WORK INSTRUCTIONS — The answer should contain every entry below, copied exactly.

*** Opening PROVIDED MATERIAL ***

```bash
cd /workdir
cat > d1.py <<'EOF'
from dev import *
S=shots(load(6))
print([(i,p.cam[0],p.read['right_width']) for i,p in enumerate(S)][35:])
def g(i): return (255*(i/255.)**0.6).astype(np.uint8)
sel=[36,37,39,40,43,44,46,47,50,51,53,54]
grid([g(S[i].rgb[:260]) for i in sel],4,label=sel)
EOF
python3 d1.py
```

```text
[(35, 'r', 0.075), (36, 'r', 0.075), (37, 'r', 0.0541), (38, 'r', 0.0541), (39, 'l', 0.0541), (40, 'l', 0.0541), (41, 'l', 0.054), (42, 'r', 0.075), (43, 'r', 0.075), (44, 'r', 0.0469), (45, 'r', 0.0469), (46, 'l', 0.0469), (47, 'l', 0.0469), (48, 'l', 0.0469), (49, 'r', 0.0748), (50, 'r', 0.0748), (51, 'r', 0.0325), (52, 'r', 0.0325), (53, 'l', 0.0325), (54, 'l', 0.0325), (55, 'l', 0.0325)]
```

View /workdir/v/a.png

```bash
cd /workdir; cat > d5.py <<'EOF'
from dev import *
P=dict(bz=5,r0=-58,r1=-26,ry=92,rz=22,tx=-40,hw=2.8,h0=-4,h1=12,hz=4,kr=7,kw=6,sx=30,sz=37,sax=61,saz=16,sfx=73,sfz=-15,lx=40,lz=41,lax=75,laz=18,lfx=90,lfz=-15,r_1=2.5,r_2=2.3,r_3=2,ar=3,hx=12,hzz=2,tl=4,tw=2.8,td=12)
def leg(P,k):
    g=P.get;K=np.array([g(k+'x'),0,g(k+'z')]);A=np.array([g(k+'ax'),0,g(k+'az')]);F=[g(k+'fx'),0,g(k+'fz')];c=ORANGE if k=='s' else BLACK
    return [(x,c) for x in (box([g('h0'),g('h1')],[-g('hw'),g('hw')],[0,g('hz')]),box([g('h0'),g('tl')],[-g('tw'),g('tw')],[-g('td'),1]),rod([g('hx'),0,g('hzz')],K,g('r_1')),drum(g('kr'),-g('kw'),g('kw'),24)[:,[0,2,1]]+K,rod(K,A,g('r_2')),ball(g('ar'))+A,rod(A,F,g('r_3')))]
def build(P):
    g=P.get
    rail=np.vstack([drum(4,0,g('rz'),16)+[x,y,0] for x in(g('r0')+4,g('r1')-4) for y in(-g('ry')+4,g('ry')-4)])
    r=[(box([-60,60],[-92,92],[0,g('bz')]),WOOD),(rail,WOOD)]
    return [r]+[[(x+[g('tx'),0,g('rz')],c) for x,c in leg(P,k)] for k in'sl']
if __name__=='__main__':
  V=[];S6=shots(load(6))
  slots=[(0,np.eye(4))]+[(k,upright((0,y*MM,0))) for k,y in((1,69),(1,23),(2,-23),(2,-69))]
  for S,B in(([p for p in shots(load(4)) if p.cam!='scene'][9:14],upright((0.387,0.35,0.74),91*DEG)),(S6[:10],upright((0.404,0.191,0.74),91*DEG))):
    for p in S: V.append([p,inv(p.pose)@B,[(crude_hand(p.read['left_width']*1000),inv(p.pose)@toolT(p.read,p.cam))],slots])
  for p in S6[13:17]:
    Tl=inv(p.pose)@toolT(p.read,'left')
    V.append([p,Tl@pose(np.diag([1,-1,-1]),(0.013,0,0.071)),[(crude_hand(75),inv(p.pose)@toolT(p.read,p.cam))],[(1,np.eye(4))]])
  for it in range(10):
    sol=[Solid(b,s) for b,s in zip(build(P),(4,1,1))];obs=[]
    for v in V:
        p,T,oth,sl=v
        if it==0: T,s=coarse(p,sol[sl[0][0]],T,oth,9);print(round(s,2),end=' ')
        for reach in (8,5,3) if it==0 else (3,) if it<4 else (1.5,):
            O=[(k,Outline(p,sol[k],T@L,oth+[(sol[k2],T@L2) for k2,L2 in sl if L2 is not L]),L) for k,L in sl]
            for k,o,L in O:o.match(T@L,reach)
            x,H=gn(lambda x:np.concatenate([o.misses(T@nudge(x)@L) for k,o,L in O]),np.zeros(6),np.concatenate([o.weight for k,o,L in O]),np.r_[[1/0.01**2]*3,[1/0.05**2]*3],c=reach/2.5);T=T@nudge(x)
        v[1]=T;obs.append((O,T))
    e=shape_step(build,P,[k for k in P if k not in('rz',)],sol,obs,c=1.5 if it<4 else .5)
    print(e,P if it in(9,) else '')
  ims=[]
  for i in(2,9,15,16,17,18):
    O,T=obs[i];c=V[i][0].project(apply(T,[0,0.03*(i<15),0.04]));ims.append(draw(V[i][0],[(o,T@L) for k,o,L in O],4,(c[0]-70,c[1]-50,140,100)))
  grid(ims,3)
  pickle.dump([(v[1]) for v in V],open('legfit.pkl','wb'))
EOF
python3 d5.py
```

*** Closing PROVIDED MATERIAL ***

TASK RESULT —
```bash
cd /workdir
cat > d1.py <<'EOF'
from dev import *
S=shots(load(6))
print([(i,p.cam[0],p.read['right_width']) for i,p in enumerate(S)][35:])
def g(i): return (255*(i/255.)**0.6).astype(np.uint8)
sel=[36,37,39,40,43,44,46,47,50,51,53,54]
grid([g(S[i].rgb[:260]) for i in sel],4,label=sel)
EOF
python3 d1.py
```

```text
[(35, 'r', 0.075), (36, 'r', 0.075), (37, 'r', 0.0541), (38, 'r', 0.0541), (39, 'l', 0.0541), (40, 'l', 0.0541), (41, 'l', 0.054), (42, 'r', 0.075), (43, 'r', 0.075), (44, 'r', 0.0469), (45, 'r', 0.0469), (46, 'l', 0.0469), (47, 'l', 0.0469), (48, 'l', 0.0469), (49, 'r', 0.0748), (50, 'r', 0.0748), (51, 'r', 0.0325), (52, 'r', 0.0325), (53, 'l', 0.0325), (54, 'l', 0.0325), (55, 'l', 0.0325)]
```

View /workdir/v/a.png

```bash
cd /workdir; cat > d5.py <<'EOF'
from dev import *
P=dict(bz=5,r0=-58,r1=-26,ry=92,rz=22,tx=-40,hw=2.8,h0=-4,h1=12,hz=4,kr=7,kw=6,sx=30,sz=37,sax=61,saz=16,sfx=73,sfz=-15,lx=40,lz=41,lax=75,laz=18,lfx=90,lfz=-15,r_1=2.5,r_2=2.3,r_3=2,ar=3,hx=12,hzz=2,tl=4,tw=2.8,td=12)
def leg(P,k):
    g=P.get;K=np.array([g(k+'x'),0,g(k+'z')]);A=np.array([g(k+'ax'),0,g(k+'az')]);F=[g(k+'fx'),0,g(k+'fz')];c=ORANGE if k=='s' else BLACK
    return [(x,c) for x in (box([g('h0'),g('h1')],[-g('hw'),g('hw')],[0,g('hz')]),box([g('h0'),g('tl')],[-g('tw'),g('tw')],[-g('td'),1]),rod([g('hx'),0,g('hzz')],K,g('r_1')),drum(g('kr'),-g('kw'),g('kw'),24)[:,[0,2,1]]+K,rod(K,A,g('r_2')),ball(g('ar'))+A,rod(A,F,g('r_3')))]
def build(P):
    g=P.get
    rail=np.vstack([drum(4,0,g('rz'),16)+[x,y,0] for x in(g('r0')+4,g('r1')-4) for y in(-g('ry')+4,g('ry')-4)])
    r=[(box([-60,60],[-92,92],[0,g('bz')]),WOOD),(rail,WOOD)]
    return [r]+[[(x+[g('tx'),0,g('rz')],c) for x,c in leg(P,k)] for k in'sl']
if __name__=='__main__':
  V=[];S6=shots(load(6))
  slots=[(0,np.eye(4))]+[(k,upright((0,y*MM,0))) for k,y in((1,69),(1,23),(2,-23),(2,-69))]
  for S,B in(([p for p in shots(load(4)) if p.cam!='scene'][9:14],upright((0.387,0.35,0.74),91*DEG)),(S6[:10],upright((0.404,0.191,0.74),91*DEG))):
    for p in S: V.append([p,inv(p.pose)@B,[(crude_hand(p.read['left_width']*1000),inv(p.pose)@toolT(p.read,p.cam))],slots])
  for p in S6[13:17]:
    Tl=inv(p.pose)@toolT(p.read,'left')
    V.append([p,Tl@pose(np.diag([1,-1,-1]),(0.013,0,0.071)),[(crude_hand(75),inv(p.pose)@toolT(p.read,p.cam))],[(1,np.eye(4))]])
  for it in range(10):
    sol=[Solid(b,s) for b,s in zip(build(P),(4,1,1))];obs=[]
    for v in V:
        p,T,oth,sl=v
        if it==0: T,s=coarse(p,sol[sl[0][0]],T,oth,9);print(round(s,2),end=' ')
        for reach in (8,5,3) if it==0 else (3,) if it<4 else (1.5,):
            O=[(k,Outline(p,sol[k],T@L,oth+[(sol[k2],T@L2) for k2,L2 in sl if L2 is not L]),L) for k,L in sl]
            for k,o,L in O:o.match(T@L,reach)
            x,H=gn(lambda x:np.concatenate([o.misses(T@nudge(x)@L) for k,o,L in O]),np.zeros(6),np.concatenate([o.weight for k,o,L in O]),np.r_[[1/0.01**2]*3,[1/0.05**2]*3],c=reach/2.5);T=T@nudge(x)
        v[1]=T;obs.append((O,T))
    e=shape_step(build,P,[k for k in P if k not in('rz',)],sol,obs,c=1.5 if it<4 else .5)
    print(e,P if it in(9,) else '')
  ims=[]
  for i in(2,9,15,16,17,18):
    O,T=obs[i];c=V[i][0].project(apply(T,[0,0.03*(i<15),0.04]));ims.append(draw(V[i][0],[(o,T@L) for k,o,L in O],4,(c[0]-70,c[1]-50,140,100)))
  grid(ims,3)
  pickle.dump([(v[1]) for v in V],open('legfit.pkl','wb'))
EOF
python3 d5.py
```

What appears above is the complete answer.